Von Ben Witter

Man konnte vom Bahnhof nicht durch den Wald in das Waldlokal gehen. Ich mußte neben der Chaussee hergehen. Zwischen dem Waldesrand und der Chaussee lag ein Graben. Der Sommerweg zwischen dem Grabenrand und dem Chausseerand bestand aus Sand, Steinen und Grasnarben. Zwischen dem Rand vor dem Sommerweg und dem Grabenrand waren auch Brennnesseln.

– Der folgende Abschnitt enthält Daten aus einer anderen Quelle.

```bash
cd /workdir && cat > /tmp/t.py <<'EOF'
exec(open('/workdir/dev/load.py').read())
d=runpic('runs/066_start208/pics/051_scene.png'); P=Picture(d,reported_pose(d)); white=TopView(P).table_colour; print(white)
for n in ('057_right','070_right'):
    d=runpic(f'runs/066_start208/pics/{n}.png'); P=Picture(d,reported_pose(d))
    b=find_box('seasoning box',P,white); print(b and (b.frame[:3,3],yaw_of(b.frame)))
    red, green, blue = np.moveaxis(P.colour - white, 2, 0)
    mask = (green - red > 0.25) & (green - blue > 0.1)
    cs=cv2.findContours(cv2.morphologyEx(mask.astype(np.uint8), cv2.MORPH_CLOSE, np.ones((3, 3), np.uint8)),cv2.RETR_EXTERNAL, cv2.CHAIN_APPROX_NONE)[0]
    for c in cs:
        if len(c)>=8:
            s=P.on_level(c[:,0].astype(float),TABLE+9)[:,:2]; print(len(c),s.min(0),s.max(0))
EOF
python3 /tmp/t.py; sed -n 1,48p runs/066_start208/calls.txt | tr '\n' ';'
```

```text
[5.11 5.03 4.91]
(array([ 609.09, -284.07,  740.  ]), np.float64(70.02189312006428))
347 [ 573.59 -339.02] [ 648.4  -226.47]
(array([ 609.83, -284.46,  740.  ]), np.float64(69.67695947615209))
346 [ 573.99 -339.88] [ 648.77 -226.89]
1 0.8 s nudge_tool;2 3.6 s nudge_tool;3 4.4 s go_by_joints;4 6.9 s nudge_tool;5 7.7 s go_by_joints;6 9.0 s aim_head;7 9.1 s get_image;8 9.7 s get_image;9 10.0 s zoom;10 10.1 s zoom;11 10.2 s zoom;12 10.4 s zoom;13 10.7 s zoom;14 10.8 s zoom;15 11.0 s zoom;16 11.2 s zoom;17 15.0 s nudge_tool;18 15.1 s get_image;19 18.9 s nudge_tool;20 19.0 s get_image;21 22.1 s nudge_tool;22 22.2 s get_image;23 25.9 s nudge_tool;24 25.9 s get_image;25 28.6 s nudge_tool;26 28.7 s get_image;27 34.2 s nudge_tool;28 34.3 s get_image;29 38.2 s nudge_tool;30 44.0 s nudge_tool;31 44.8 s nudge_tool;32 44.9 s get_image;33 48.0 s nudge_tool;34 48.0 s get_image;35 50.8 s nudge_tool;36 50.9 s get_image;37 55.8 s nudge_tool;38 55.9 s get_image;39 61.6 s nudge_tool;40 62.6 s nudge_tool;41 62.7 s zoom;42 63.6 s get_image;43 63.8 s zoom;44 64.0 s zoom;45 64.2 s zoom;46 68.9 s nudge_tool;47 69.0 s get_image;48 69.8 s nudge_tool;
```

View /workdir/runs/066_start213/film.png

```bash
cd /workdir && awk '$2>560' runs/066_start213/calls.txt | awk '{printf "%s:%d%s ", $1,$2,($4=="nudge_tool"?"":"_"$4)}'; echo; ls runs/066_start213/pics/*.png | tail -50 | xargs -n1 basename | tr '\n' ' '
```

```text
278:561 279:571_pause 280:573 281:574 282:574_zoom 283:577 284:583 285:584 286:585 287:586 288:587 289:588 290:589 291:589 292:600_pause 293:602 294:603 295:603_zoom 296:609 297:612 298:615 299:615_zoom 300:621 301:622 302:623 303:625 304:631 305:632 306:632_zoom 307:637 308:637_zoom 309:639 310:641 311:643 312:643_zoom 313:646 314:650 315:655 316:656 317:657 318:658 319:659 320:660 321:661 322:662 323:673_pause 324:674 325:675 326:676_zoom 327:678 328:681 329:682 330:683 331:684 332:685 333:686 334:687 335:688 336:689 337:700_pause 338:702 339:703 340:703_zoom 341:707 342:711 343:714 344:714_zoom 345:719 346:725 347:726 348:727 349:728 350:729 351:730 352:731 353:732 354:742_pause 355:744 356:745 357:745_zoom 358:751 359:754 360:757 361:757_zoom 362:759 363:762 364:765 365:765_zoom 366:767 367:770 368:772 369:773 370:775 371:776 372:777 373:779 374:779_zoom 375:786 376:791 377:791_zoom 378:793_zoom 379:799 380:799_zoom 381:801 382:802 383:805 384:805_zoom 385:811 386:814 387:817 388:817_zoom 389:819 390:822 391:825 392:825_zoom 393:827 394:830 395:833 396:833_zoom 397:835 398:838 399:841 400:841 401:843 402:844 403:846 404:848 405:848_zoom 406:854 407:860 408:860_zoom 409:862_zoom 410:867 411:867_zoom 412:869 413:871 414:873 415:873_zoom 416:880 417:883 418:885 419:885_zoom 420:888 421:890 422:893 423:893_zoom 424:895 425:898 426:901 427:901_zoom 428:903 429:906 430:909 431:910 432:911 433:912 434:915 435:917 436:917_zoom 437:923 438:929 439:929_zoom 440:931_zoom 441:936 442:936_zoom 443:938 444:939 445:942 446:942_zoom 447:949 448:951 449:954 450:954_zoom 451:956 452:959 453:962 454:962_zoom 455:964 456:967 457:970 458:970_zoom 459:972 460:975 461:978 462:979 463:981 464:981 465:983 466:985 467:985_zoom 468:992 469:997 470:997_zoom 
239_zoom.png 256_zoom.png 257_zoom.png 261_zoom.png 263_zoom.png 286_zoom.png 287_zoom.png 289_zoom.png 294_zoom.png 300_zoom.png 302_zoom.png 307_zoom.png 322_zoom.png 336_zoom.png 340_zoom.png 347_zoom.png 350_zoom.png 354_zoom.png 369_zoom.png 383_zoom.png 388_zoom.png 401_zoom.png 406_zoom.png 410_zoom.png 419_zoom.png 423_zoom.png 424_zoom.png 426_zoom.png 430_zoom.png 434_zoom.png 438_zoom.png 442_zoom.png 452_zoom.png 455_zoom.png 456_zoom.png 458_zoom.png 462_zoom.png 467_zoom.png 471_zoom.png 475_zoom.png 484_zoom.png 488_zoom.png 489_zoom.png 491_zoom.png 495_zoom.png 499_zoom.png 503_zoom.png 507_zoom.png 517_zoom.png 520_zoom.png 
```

Ein Schatten, ein Luftzug, ein singender Ton, der hinter mir abfiel; ich drehte mich um: Das war ein Sportwagen gewesen. Ich ging weiter. Drei Wagen, dicht hintereinander, heulten an mir vorbei, mit dreifachem Luftzug, und der singende Ton hinter mir schwoll lange nicht ab. Noch ein Wagen. Ganz dicht raste er an mir vorbei. Mein Jackett blähte sich auf und flatterte. Ich ging auf dem Grabenrand und rutschte ab, blieb aber auf dem Sommerweg. Ich zählte die Wagen. Dann sah ich einen Wagen heranbrausen, ein aufgeblähter Ärmel hing heraus, ich bückte mich rechtzeitig und machte eine Wendung mit dem Oberkörper zum Grabenrand hin. In meinem Nacken kribbelte es. Das Kribbeln ging höher. Ich starrte auf den Sand, die Steine und die Grasnarben und fingen zu laufen, und mußte abwechselnd vom Grabenrand auf den Sommerweg springen, um den Steinen und Grasnarben auszuweichen. Stürzen durfte ich nicht, dann würde ich auf die Chaussee fallen.

Ein Wagen fuhr zu weit rechts. Ich blieb stehen. Ich hob den Arm. Ich schloß die Augen. Ich wartete, was außer dem Luftzug noch kommen konnte; nichts als der singende Ton, der hinter mir abfiel. Ich ging weiter. Ich ging ins Waldlokal. Es war überfüllt. Überall standen Autos.

Ich machte kehrt und ging neben der anderen Seite der Chaussee wieder zum Bahnhof.